After the Cubs jumped from 73 wins in 2014 to 95 in 2015, they really knew the time was there to spend, and spend they did. They opened up the wallet and added Jason Heyward, Ben Zobrist, and John Lackey, and of course at the last minute they lured Dexter Fowler away from the Orioles. The payroll went up again to about $172 million and next year they’ll probably go up further as some arbitration raises for players like Arrieta kick in.
That kind of spending stands in stark relief to the Orioles, who followed up on their 93 wins and wild card berth in 2012 by adding $8 million to the payroll for 2013, and followed up on their AL East title in 2014 by adding $9 million to the payroll for 2015, according to Cot’s Contracts.
The Cubs went big on Lester and Heyward while the Orioles tried to replace Nick Markakis with a jabroni like Travis Snider, and in a similarly futile vein, Wei-Yin Chen in the starting rotation turned into Yovani Gallardo in the starting rotation.
Sometimes, to get the player you need, you have to spend big on somebody who wasn’t already with the franchise. This particular arrow has not been in the Orioles quiver even after they have had some success. Don’t hold your breath for it to start this year. There aren’t many good or great free agents to sign anyway, even if the O’s wanted to try to do so.
We all know there are those who blame Orioles owner Peter Angelos for not opening up his big bags of money sooner. Yet it’s not fair to act like the Orioles are going to be able to spend to match the Cubs. The Orioles are worth $1 billion, according to Forbes magazine. That’s a lot of money. But the Cubs most recent valuation was $2.2 billion.
In that billion dollar-plus gap between the franchises is a lot of extra money that can be spent annually not just on major league payroll, but on field and front office staff - Theo Epstein and Joe Maddon get paid more than Duquette and Buck Showalter - and on the kind of organizational infrastructure, both scouting and development, that can keep a productive prospect pipeline going.
Maybe the Cubs polishing Arrieta into a Cy Young winner was lucky. Maybe it wasn’t and the Orioles were doofuses who ruined him by hiring the wrong pitching coaches.
Whatever the case with Arrieta, it’s not an accident that the Cubs identified so many other talented players from the amateur ranks and from other MLB teams, acquired them, and developed them into useful, good, or even star-level big leaguers, then took that core of players, added to them, and won the World Series.
So, can the Orioles win it the Cubs way? Probably not. That ship has sailed, and because of the big gap in resources between the two franchises, it’s possible the metaphorical ship was never in the dock in Baltimore in the first place.

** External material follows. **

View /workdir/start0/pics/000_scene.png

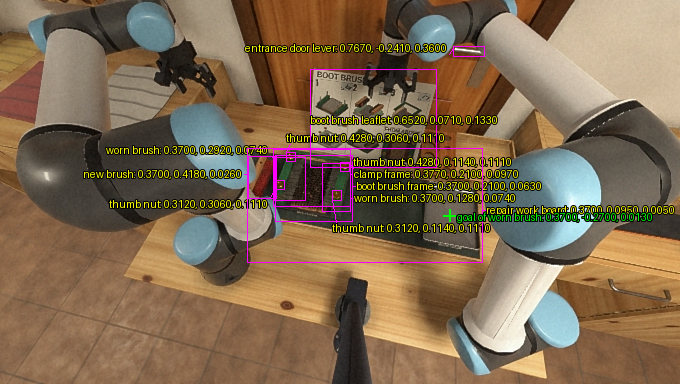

Can they find their own way? Yes! They’ve come close enough in three of the last five years by making the postseason at all. The Orioles just need to do what they’ve already been doing a little better and get a little luckier at the right moments. Perhaps before too long it’ll be the Orioles hoisting a trophy and every other MLB team will be trying to figure out how to copy what the Orioles just did. A guy can dream.